The day before it burned down, I was worried about losing my house. Not because of a looming natural disaster, but a looming professional one; I hadn’t worked in a while and prospects were grim. But I was almost finished with a new script that would end my financial worries. This is the kind of wishful thinking I often engaged in, and that extended to how I would react to that day’s events.
At about 11 a.m., my doorbell rang. It was my neighbor Alan.
“There’s a fire,” he said. I joined him on the street as we saw a plume of white smoke in the sky behind my house. Alan looked at me.
“Are you going to leave?” Alan said.
“I don’t know,” I said. Neither one of us was the decision maker in our family.
I went inside to turn on the news. There was a fire in the highlands of Pacific Palisades, and the Santa Ana winds were causing it to spread quickly. Though I lived in Pacific Palisades, I was not that worried; we lived in a small, contemporary Cape Cod style home in an area called the Alphabet Streets (streets at the base of the hills, named with the letters A-K, but no J). It was typically not prone to the danger of the seasonal fires.
In the 28 years we lived there, we’d had to evacuate only once, but our home had never been in any real danger. We’d returned from that evacuation after three days, so I assumed that was the worst case scenario.
What we did back then was take our important documents and the few valuables we had. So I matter-of-factly texted my wife Wendy, told her to come home from her job as a therapist to figure out the documents we needed, then she could go back to work. I was supposed to take my daughter Talia to the airport, but told her to take an Uber, and assured her there was nothing to worry about as I began to take our few pieces of art off the walls.
Soon we got a one text warning from the L.A. Fire Department to prepare to evacuate. Then, just as Wendy arrived home, Alan texted. “Just got a text from the fire department. Evacuate now.”
Wendy found us a hotel in Marina del Rey. She went back to work, while I went to the hotel.
It was chaotic, filled with evacuees fortunate enough to afford a hotel. I ran into a neighbor, a television executive, Johnnie. He said his fireman pal had said that this was a “100-year fire.” Johnnie could be hyperbolic, so I smiled, went to my room, and turned on the news.
It was much worse than I realized; in the hills people had abandoned their cars to escape the approaching flames; the high school was on fire, the dry cleaners, and Gelson’s grocery; the Fire Department couldn’t battle the fire because of the winds, they were just going to let it burn all night. But the online fire map told me that the fire still hadn’t reached my home.
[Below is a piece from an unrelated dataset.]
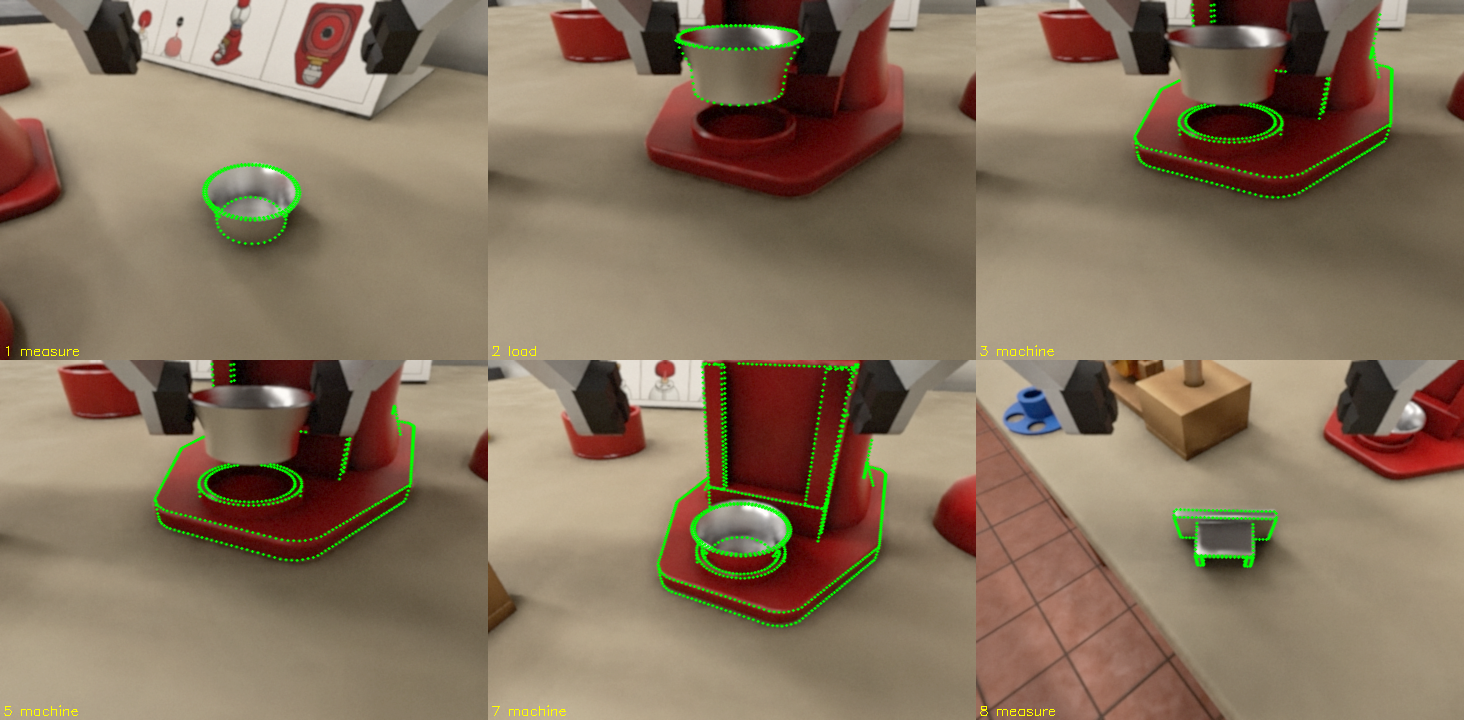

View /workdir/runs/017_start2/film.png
I went back to the lobby to wait for Wendy, who was coming from work. A woman who lived behind Gelson’s asked me where I lived. I told her the Alphabet Streets.
“Oh, your house is gone.” She said a friend of hers said the “I” street was on fire (my house was on the “G” street). Her rudeness in delivering this news helped me justify not believing it.
At 8:07 p.m. a notification on my phone said my home fire alarm was going off. Vainly I tried to convince myself smoke seeping in was what set it off.
The next morning Alan sent me a video made by a neighbor who’d snuck back onto our street. Not a house remained.
Willful ignorance and wishful thinking had defined not just those 24 hours, but my life in Los Angeles. I am fortunate in that I probably could have afforded to move out of L.A., but didn’t; so as I saw our city become drier and hotter, I ignored it, and we stayed. What could happen?
Well, we’ve lost everything; most of our financial worth, all our belongings, clothes, furniture, books, photos, school projects, love notes. A house that brought memories of raising a family, hosting Passover and Thanksgiving, the joy of having a home, now gone. And still, I’m better off than most.
I’m in a hotel, wondering what’s next. I still have to finish that script.
Goodman is a screenwriter and former president of Writers Guild of America West.